Они дошли до Красноармейской. Ирина сказала: «Вы очень интересно рассказываете. Хотите, дойдем до того угла?» Они прошли и до того угла, и до следующего. Они ходили взад и вперед по пустой и тихой улице. Он говорил о жестоком холоде и воле людей: «пятьдесят мороза»… Хоть и тепла была ночь, Ирина ежилась: не то она чувствовала на лице холод железных листов, не то ее пугали слова о людях, которые умеют так бороться. «Наш бригадир влез на каупер. Все думали — сорвется. В такой-то холод! Шапка у него упала. Значит, без шапки. Целый час он там пробыл. У него сначала голова закружилась. Удержался. И так, знаете, ему было весело наверху, так весело, что и не расскажешь…» Ирина остановилась.
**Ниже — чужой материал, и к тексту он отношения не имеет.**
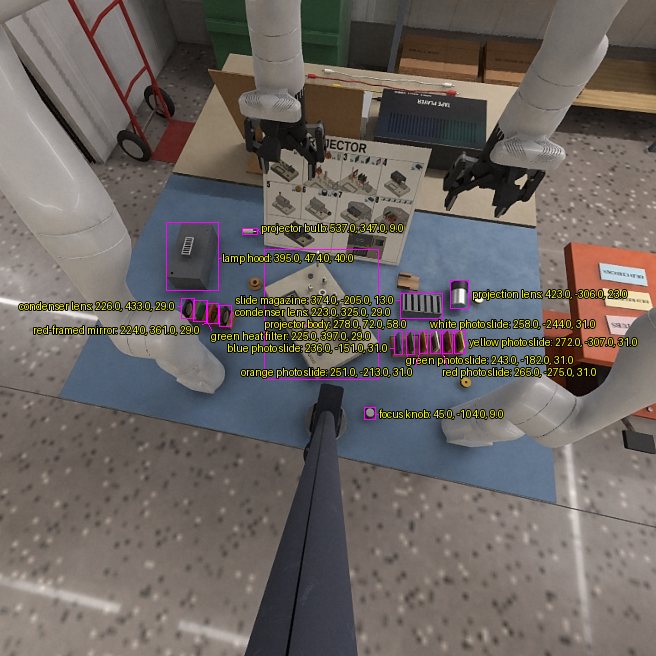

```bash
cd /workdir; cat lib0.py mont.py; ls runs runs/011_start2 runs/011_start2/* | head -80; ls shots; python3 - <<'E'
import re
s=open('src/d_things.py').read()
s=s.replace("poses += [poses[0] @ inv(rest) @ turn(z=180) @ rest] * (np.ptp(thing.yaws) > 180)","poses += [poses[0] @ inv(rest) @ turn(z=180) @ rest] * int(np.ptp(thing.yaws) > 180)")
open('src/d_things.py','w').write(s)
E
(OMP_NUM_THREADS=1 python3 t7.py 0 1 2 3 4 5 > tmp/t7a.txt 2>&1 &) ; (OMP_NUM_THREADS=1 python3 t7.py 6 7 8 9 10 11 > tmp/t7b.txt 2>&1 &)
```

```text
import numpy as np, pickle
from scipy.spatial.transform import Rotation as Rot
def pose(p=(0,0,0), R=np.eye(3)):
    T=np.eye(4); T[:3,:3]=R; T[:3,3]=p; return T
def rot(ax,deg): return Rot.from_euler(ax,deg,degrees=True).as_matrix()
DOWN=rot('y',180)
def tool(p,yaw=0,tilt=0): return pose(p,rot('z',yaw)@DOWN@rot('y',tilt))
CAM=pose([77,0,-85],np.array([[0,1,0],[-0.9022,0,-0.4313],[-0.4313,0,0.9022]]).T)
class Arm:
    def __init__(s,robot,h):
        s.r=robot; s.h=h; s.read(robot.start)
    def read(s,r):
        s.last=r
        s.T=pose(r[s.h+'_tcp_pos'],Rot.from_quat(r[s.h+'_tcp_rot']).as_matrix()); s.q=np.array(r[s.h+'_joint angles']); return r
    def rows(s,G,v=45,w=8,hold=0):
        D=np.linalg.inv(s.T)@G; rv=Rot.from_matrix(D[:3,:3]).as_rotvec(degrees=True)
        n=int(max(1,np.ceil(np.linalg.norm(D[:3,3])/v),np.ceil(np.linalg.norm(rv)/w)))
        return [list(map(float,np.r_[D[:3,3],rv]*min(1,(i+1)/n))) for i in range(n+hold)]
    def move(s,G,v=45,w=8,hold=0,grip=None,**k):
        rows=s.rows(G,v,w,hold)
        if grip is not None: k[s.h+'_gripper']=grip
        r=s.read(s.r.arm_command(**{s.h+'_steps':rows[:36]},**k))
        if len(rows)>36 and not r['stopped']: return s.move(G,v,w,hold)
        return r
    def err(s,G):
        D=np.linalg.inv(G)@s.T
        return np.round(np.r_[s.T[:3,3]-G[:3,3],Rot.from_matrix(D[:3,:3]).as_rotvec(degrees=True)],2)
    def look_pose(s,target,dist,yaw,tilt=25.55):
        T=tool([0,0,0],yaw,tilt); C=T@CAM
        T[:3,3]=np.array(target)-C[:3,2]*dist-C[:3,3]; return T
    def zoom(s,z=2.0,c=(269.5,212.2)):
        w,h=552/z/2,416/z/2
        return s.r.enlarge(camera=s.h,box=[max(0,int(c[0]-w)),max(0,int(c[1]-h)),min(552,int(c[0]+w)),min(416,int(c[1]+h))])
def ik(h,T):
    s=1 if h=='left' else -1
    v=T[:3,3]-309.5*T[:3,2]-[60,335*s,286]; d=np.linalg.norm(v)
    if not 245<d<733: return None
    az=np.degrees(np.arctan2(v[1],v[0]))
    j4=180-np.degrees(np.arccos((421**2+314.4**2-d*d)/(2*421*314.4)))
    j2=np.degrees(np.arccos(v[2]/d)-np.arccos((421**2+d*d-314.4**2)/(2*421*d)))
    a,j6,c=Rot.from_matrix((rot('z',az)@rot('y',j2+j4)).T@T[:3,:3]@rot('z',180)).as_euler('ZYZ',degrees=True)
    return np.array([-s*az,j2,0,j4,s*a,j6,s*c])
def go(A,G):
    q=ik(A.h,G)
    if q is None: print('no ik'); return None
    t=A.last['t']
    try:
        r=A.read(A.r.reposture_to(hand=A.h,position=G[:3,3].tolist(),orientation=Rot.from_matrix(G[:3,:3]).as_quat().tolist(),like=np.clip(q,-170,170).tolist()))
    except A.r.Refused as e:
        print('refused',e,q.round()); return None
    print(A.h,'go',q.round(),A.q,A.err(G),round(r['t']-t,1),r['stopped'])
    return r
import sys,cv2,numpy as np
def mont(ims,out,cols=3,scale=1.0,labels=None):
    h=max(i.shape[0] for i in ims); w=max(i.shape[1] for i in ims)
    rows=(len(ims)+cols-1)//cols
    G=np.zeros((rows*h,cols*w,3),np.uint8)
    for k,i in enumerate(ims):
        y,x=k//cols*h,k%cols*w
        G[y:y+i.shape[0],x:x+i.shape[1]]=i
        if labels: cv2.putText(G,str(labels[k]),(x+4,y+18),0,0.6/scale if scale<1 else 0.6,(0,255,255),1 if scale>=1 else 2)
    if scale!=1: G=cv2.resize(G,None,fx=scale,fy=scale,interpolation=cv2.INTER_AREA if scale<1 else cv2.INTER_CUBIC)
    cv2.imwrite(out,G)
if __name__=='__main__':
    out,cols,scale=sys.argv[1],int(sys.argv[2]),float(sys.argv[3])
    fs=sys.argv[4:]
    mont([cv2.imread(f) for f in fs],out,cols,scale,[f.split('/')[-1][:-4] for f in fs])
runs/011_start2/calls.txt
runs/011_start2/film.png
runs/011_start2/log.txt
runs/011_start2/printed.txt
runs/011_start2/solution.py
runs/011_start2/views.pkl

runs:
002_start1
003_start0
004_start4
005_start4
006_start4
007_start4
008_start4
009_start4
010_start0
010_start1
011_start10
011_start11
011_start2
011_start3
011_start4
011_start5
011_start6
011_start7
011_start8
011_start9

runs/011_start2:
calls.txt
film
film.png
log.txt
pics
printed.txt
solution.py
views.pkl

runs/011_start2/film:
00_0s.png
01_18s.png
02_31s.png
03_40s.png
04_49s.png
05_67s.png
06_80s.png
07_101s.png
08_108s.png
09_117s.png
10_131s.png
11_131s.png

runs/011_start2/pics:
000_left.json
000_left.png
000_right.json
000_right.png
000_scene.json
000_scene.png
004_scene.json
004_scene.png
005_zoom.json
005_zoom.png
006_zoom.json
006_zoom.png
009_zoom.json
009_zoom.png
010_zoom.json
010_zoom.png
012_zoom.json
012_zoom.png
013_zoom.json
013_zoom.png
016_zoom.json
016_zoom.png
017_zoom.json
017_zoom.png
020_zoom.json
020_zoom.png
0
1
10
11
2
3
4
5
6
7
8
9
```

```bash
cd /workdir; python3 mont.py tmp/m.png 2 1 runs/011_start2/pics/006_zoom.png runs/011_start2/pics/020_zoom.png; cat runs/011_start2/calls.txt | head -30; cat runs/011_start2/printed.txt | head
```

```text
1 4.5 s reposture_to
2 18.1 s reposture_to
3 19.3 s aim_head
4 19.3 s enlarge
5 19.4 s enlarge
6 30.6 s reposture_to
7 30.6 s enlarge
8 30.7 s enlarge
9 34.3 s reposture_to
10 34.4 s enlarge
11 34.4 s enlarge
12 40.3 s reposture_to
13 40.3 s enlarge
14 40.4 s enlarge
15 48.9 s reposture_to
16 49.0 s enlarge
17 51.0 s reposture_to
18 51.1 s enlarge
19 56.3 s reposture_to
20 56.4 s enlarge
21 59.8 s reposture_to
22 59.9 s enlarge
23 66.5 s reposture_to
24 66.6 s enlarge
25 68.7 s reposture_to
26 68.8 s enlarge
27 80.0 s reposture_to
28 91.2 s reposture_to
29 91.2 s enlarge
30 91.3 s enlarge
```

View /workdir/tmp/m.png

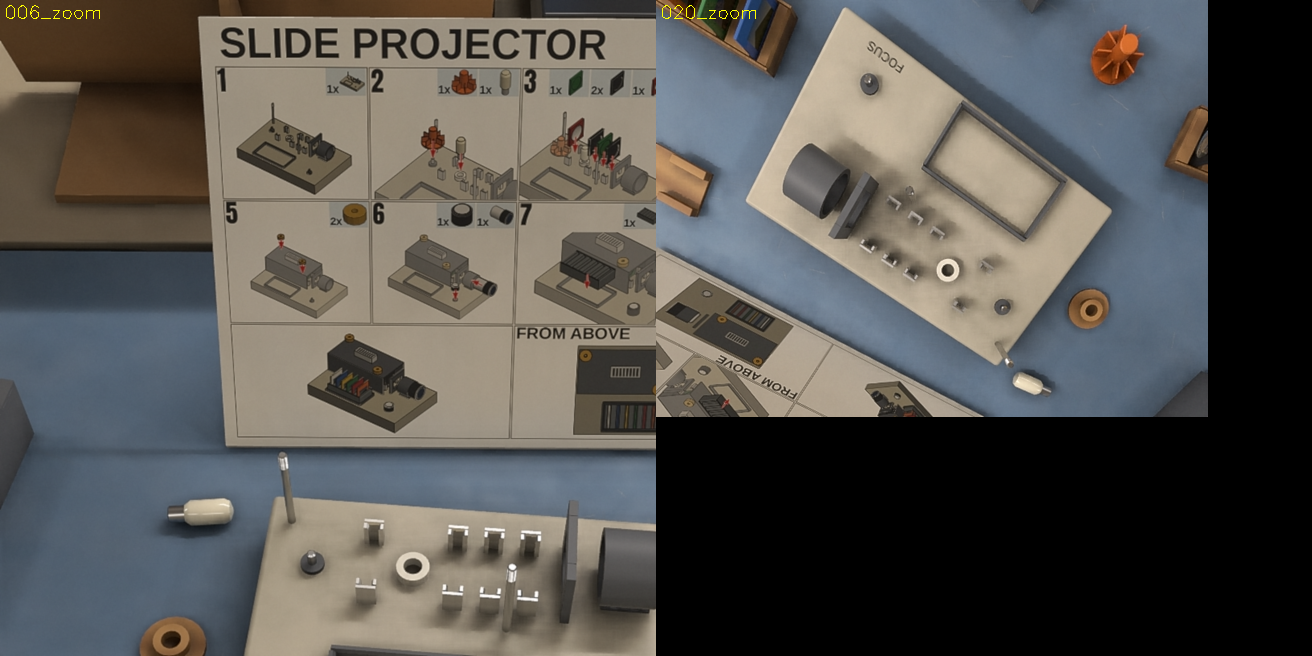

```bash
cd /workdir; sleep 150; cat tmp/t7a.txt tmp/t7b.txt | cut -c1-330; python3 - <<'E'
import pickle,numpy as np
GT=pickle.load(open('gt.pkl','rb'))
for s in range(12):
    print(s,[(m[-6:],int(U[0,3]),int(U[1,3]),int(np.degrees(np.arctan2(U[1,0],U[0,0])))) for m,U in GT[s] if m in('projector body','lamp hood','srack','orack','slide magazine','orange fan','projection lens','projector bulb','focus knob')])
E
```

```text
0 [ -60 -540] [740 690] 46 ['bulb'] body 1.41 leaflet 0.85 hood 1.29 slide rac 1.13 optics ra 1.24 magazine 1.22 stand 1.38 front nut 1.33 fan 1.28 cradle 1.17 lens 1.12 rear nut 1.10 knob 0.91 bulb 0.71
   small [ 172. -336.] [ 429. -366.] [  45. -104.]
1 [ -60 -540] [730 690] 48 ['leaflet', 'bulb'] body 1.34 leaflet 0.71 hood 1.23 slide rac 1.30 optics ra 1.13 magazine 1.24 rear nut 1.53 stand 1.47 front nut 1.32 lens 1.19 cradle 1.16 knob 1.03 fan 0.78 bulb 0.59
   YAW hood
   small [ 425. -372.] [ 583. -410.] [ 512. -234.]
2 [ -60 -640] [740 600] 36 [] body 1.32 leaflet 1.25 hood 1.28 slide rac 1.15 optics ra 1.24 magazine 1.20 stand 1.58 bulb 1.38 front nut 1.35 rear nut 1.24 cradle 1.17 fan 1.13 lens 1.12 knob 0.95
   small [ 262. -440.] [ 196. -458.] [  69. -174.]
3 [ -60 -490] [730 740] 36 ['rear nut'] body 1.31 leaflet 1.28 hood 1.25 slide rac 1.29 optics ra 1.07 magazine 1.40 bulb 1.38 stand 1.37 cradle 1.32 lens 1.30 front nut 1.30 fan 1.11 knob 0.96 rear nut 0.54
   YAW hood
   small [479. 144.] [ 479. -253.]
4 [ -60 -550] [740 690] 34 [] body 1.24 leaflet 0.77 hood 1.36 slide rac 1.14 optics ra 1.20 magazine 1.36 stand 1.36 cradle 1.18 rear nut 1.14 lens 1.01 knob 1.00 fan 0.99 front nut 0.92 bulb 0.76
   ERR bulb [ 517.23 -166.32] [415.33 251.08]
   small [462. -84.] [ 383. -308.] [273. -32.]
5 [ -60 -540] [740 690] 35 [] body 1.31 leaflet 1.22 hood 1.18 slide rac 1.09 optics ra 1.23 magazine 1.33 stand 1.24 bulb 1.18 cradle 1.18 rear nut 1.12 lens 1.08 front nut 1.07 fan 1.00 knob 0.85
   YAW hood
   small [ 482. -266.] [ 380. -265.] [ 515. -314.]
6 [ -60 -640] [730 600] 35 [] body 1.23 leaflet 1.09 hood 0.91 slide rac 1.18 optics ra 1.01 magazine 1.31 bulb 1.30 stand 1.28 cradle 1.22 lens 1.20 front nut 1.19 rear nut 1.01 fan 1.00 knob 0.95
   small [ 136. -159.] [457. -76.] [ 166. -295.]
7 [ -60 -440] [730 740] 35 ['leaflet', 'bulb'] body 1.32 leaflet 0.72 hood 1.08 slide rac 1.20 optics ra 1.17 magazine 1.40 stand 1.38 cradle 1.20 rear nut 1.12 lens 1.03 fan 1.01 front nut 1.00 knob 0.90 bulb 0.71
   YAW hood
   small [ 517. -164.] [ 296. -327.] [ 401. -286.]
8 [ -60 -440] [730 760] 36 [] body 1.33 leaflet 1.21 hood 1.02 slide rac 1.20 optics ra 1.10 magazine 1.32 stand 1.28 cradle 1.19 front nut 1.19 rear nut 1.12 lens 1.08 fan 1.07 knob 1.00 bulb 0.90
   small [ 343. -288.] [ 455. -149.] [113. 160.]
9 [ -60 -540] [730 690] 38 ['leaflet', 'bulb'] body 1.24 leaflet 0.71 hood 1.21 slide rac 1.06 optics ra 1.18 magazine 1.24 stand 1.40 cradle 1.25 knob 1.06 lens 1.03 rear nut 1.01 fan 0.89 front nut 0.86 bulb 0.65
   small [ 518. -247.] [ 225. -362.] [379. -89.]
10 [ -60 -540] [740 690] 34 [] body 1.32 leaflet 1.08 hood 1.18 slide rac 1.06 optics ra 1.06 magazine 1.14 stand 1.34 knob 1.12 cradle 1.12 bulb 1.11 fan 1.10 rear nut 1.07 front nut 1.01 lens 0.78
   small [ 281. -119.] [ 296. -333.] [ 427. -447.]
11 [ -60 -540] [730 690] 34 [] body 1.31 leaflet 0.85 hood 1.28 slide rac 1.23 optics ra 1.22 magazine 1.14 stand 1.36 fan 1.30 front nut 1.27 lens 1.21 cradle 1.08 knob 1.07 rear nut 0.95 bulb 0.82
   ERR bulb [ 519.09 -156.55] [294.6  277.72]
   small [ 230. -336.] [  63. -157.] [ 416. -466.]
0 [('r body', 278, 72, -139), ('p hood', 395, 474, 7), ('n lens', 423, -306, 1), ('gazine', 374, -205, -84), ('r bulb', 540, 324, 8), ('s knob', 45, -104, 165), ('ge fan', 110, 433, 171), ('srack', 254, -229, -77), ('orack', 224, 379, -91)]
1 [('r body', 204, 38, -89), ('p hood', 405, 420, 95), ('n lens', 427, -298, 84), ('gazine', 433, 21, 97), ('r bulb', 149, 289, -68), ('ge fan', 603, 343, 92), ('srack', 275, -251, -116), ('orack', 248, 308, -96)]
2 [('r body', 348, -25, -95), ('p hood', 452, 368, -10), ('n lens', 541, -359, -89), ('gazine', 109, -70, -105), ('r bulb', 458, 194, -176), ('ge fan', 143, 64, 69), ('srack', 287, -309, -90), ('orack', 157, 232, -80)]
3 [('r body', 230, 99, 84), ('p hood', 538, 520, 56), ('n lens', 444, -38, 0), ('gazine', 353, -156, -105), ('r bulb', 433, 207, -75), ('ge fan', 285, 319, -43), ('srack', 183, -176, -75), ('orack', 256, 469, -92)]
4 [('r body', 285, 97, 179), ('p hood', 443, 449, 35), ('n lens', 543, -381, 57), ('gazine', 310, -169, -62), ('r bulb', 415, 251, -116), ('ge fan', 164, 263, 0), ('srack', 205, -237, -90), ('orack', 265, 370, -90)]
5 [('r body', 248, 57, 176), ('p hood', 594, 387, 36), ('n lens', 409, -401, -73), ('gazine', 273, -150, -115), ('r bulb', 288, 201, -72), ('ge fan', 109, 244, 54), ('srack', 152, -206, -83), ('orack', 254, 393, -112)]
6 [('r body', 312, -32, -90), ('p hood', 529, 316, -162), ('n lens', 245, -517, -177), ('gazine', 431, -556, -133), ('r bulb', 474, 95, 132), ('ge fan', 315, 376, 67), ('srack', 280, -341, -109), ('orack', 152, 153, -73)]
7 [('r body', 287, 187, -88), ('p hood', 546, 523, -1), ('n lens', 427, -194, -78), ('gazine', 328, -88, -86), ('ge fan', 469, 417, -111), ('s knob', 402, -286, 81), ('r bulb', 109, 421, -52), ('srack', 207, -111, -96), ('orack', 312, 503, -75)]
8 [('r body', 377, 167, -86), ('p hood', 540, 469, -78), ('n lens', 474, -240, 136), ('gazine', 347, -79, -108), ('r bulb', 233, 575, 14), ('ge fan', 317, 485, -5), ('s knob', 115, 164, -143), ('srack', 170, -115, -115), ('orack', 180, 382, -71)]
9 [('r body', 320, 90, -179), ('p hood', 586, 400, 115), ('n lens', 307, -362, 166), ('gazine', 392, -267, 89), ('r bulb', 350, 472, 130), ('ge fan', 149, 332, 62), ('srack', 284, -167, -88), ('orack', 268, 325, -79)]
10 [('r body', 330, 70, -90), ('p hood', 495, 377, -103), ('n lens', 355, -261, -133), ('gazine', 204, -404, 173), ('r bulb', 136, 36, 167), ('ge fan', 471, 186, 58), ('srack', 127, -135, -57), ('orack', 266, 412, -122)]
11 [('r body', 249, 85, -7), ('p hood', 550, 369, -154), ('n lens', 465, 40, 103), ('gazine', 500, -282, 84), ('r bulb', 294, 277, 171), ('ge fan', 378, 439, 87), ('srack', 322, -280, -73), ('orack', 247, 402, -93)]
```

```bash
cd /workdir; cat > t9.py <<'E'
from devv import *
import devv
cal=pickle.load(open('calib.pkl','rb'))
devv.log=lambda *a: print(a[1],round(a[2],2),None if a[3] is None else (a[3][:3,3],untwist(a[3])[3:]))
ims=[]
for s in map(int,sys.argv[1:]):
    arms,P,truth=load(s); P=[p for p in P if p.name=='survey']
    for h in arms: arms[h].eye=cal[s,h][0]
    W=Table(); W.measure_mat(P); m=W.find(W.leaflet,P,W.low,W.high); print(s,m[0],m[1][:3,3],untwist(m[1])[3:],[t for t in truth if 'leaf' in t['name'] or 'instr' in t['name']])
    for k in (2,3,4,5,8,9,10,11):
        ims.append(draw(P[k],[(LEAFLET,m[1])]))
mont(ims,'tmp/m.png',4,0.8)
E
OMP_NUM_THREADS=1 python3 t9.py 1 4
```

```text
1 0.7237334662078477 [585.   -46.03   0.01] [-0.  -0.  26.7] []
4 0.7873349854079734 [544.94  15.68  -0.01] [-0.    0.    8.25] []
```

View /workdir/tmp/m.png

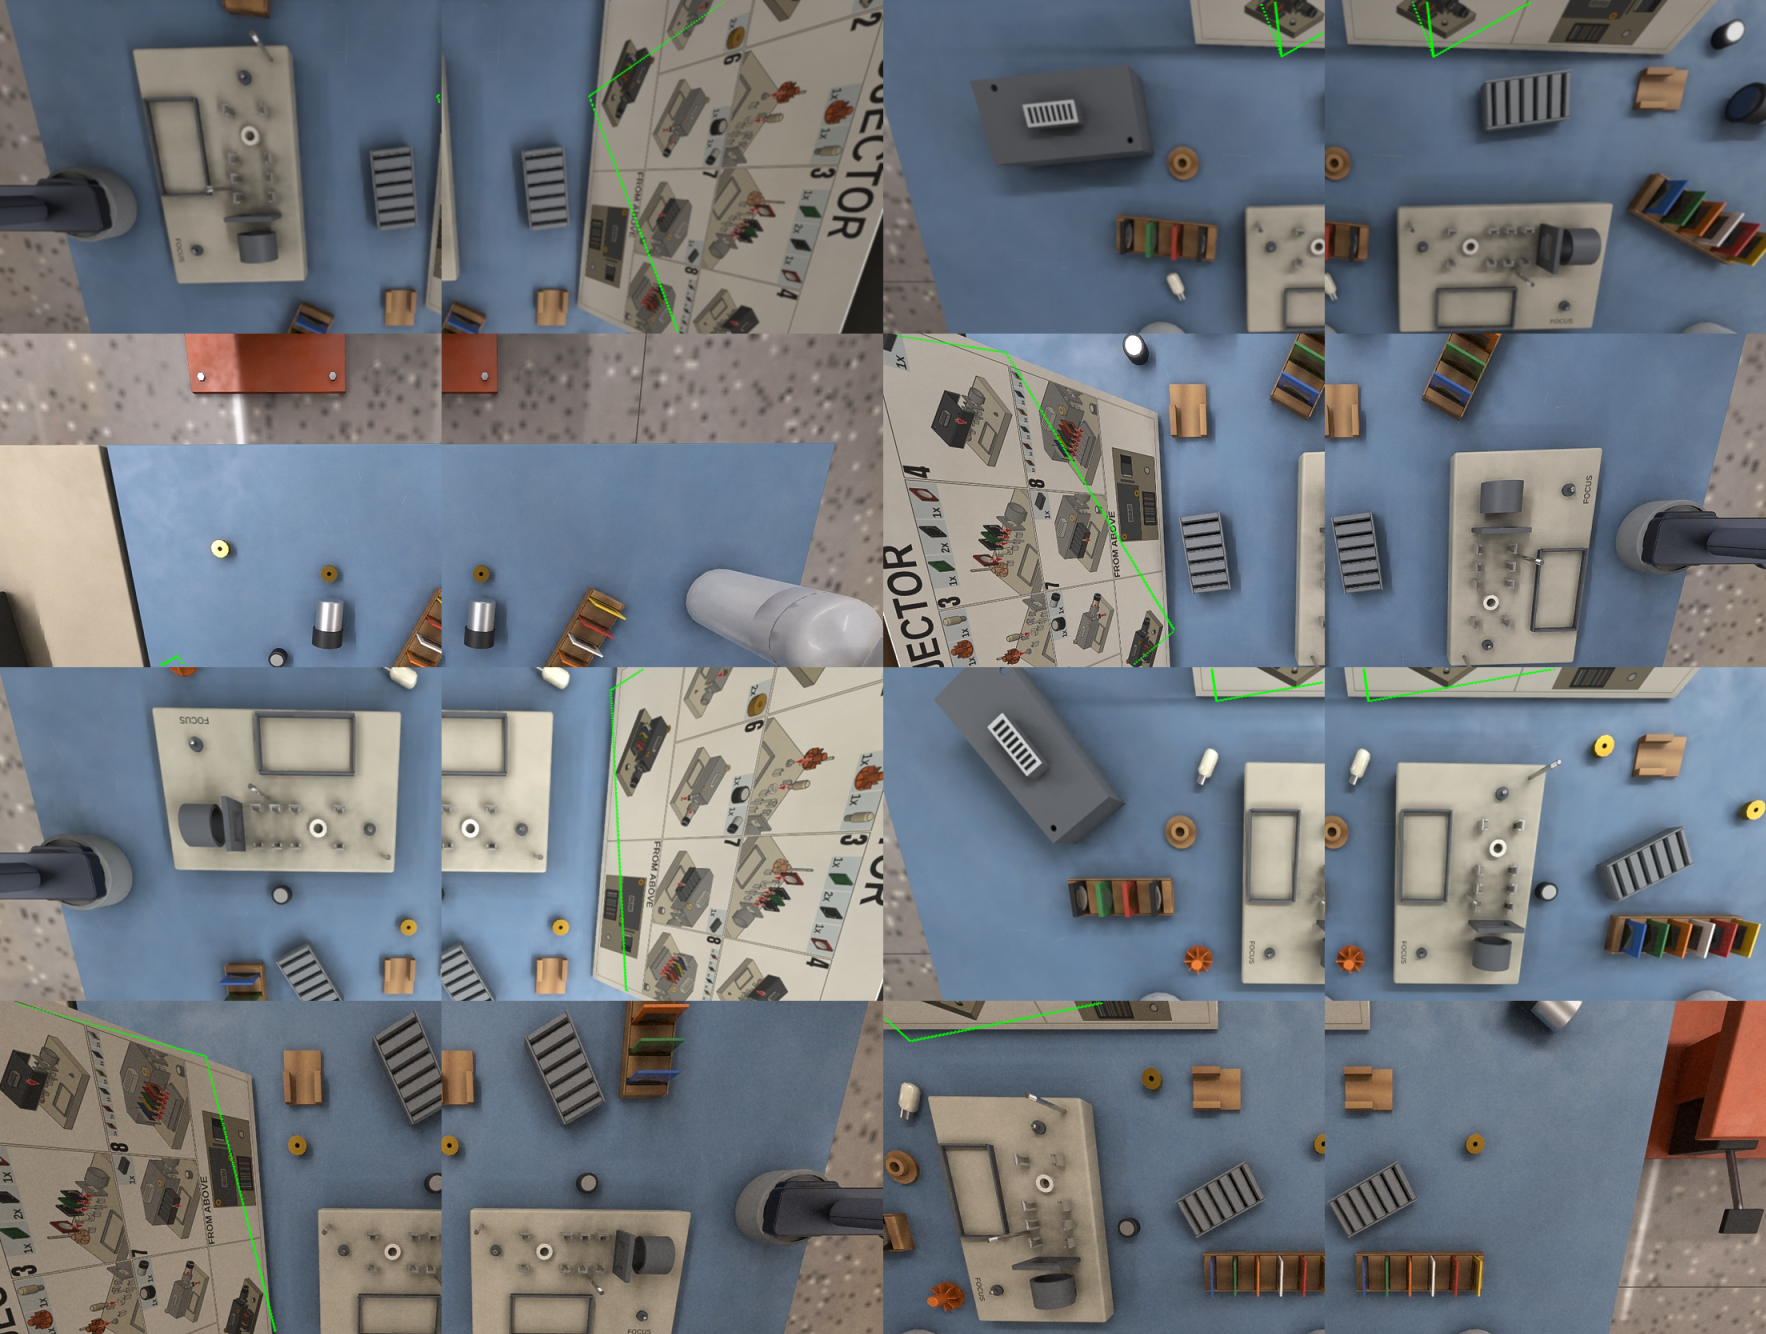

При мутном желтом свете, едва доходившем из окошка, она пыталась разглядеть глаза собеседника. Это были те же глаза, которые ее смутили во время доклада. В тревоге она спросила: «А это не вы были? То есть я хотела спросить — это не вы тот бригадир?..» Ему стало не по себе. Он сразу превратился в хвастунишку, который рассказывает девушке о своих подвигах. Он ответил сухо: «Ну, что вы! Это Андрюшка. Мой товарищ. Да я вам вовсе не о людях рассказывал. Я вам хотел объяснить про кауперы. А теперь, знаете, поздно. Пора и по домам!»

Попрощавшись, он вдруг вспомнил, что не спросил даже, кто она. Он усмехнулся: зачем ему это?.. Но все же он окликнул Ирину, которая еще стояла на крыльце. «Вот, товарищ, я и не знаю, как вас звать? Я не из любопытства. Но только я здесь еще останусь деньков шесть или семь. Может быть, и увидимся…» Ирина поспешно сказала: «Обязательно! Вы в котором часу освобождаетесь?.. Вот и приходите. Я вам Томск покажу. Особенно глядеть нечего, но все-таки интересно. Это номер восемь. Третий дом от угла. А зовут меня Ирина Коренева. Запомните?» Он широко улыбнулся: «Значит, до завтра! Я вам и не сказал, кто я, то есть имя. Ржанов. Колька».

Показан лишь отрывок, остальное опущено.